卒業、そして
あれから、一年が過ぎた。
王立アステリア魔法学園の校庭には、今年もまた春を告げる「星見桜」が満開に咲き誇っている。
淡いピンク色の花びらが風に舞い、卒業式の終わった生徒たちの肩に降り注いでいた。
「おい、泣くなよニルス。男だろ?」
「だって……寂しいじゃないですか」
校門の前で、卒業証書を手にしたレオンとニルスが話している。
レオンは王宮騎士団への入団が決まり、ニルスは魔法研究機関への推薦を受けた。
二人とも、一年前とは見違えるほど凛々しい顔つきになっている。
「先輩たち! 卒業おめでとうございます!」
二年生になったミナと、生徒会長として留任することになったセオドアが駆け寄ってくる。
その後ろには、マイペースに本を読みながら歩くエリアスの姿もあった。
「ありがとう、ミナ。お前も、来年は最上級生だな」
「はい! 私、絶対にレオン先輩より強い騎士になりますから!」
彼らの明るい笑い声が響く。
この一年で、学園は大きく変わった。
グロリア教頭は失脚こそしなかったものの、その教育方針を大きく転換せざるを得なかった。
「心の強さ」を証明したレオンたちの活躍により、学園上層部が方針を見直したのだ。
スパルタ式の訓練は緩和され、生徒の自主性を重んじるカリキュラムが導入された。
そして何よりの大きな変化は――。
「さあ、皆さん。次の授業を始めますよ」
私は教壇に立ち、集まった生徒たちに微笑みかけた。
場所は北校舎の特別カウンセリング室……ではなく、中央講堂だ。
何百人もの生徒が、私の授業を受けるために集まっている。
黒板には、大きくこう書かれている。
『メンタルケア概論』
そう、今年度から「メンタルケア」が、学園の正式な必修科目に採用されたのだ。
心を整え、己の弱さと向き合うことこそが、魔法を扱う上で最も重要な基礎であると認められた証だ。
教室の隅には、時折、グロリア教頭の姿も見かける。
彼女はまだ私のやり方を完全に認めたわけではないようだが、それでも「敵情視察です」と言いながら、熱心にノートを取っている。彼女もまた、変わろうとしているのかもしれない。
授業が終わり、放課後。
私はいつもの特別カウンセリング室に戻った。
部屋の広さは変わらないが、ドアの前には長蛇の列ができている。
「エルナ先生! 今日は恋愛相談なんですけど!」
「先生、魔法の調子がイマイチで……」
「ただお茶飲みに来ましたー!」
生徒たちが屈託のない笑顔で訪ねてくる。
もう、ここを「弱虫が行く場所」だと笑う者は誰もいない。
ここは、戦うための休息を得る場所であり、本当の自分を取り戻すための聖域として、学園に定着していた。
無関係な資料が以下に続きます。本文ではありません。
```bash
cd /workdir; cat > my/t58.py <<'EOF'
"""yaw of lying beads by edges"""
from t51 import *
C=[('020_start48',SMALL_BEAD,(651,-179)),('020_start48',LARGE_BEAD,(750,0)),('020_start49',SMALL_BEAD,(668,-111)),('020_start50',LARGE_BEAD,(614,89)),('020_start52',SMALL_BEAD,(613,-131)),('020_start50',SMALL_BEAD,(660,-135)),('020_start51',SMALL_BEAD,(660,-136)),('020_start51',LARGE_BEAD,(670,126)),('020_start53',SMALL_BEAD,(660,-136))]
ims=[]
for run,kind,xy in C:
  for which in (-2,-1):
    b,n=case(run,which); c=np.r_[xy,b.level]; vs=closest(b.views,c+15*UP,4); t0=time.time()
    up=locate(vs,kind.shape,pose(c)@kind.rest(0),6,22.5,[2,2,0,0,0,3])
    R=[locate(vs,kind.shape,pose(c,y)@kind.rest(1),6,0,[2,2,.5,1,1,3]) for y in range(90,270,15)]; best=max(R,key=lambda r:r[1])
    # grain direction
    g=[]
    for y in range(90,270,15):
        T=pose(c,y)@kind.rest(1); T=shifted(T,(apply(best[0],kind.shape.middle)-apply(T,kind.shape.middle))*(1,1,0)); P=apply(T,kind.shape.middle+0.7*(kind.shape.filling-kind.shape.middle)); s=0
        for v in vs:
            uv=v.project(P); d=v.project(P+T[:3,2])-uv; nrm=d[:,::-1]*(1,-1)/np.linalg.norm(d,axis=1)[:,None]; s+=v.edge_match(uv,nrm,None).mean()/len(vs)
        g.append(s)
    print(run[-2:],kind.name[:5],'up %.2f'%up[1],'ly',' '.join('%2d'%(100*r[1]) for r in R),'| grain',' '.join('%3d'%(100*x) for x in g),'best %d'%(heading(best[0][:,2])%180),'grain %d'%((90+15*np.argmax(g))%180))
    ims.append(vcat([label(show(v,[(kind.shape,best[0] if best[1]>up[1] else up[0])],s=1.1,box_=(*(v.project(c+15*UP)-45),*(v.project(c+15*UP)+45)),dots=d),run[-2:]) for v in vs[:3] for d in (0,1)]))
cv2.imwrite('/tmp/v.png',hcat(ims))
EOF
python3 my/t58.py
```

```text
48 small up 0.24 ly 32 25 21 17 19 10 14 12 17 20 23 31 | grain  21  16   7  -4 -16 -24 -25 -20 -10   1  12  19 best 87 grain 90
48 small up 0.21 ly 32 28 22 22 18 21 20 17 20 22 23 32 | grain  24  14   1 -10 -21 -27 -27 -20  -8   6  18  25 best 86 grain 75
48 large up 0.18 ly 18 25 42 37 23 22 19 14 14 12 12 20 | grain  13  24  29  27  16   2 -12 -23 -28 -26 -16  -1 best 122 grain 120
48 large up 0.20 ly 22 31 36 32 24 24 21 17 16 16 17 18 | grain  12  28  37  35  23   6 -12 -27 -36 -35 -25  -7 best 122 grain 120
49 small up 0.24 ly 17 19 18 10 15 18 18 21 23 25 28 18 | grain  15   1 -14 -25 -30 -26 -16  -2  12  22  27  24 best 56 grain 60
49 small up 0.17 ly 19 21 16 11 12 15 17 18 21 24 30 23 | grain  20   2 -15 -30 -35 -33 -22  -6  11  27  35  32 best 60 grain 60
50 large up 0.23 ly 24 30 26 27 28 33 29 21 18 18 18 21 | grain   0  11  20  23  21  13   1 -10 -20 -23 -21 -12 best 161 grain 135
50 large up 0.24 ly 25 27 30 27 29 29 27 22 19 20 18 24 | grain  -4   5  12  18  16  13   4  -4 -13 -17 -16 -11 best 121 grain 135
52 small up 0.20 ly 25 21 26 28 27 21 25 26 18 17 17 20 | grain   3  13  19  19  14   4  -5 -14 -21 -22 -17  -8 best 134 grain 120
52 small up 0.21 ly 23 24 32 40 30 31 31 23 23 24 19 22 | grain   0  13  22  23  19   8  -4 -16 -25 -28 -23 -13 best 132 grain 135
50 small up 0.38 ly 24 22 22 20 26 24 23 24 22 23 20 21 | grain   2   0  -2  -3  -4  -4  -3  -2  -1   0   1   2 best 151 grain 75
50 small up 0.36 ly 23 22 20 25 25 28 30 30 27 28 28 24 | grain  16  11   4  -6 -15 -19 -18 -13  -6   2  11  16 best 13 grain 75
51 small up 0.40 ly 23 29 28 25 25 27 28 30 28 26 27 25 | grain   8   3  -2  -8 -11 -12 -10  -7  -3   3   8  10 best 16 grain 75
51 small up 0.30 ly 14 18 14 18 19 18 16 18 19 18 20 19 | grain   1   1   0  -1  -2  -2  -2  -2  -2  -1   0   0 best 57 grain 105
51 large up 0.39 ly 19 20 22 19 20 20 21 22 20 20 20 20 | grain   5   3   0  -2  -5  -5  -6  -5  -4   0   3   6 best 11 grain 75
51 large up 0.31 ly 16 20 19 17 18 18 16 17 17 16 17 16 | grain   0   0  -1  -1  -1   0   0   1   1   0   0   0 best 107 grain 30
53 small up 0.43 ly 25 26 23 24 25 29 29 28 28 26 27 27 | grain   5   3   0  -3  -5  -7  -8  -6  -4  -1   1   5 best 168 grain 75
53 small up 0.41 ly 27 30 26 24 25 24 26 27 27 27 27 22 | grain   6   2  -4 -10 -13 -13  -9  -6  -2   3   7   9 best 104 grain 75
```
「はいはい、順番に入ってね。お茶ならたっぷりあるから」
忙しいけれど、充実した日々。
ふと、窓の外を見ると、レオンたちが校門を出て行くのが見えた。
彼らは一度だけ振り返り、私のいる北校舎に向かって深く頭を下げた。
「……行ってらっしゃい」
私は小さく手を振り返した。
彼らはもう、私がいなくても大丈夫だ。心の中に、自分だけの『安息の灯』を灯すことができたのだから。
少し寂しいけれど、カウンセラーの仕事とは、最終的には「必要とされなくなること」なのだ。それが、彼らの自立の証なのだから。
「先生、次の方どうぞー!」
ミナの声が聞こえる。彼女は私の助手として、放課後の手伝いをしてくれている。
「ええ、今行くわ」
私は机に戻り、『心のカルテ』を開いた。
そこにはもう、悲鳴のような色はない。
悩み、迷いながらも、それぞれの未来へ向かって輝こうとする、希望の色彩が溢れていた。
私は新しいページを開き、ポットを持ち上げた。
ふわりと、優しいカモミールの香りが部屋を満たす。
ここからまた、新しい物語が始まる。
傷ついた心が癒やされ、再び立ち上がるまでの、優しい戦いの物語が。
私はドアを開けて入ってきた新入生の少女に向かって、とびきりの笑顔で言った。
「ようこそ、特別カウンセリング室へ。さあ、今日のお茶は何にしましょうか?」
窓の外では、春風が優しく吹き抜けていった。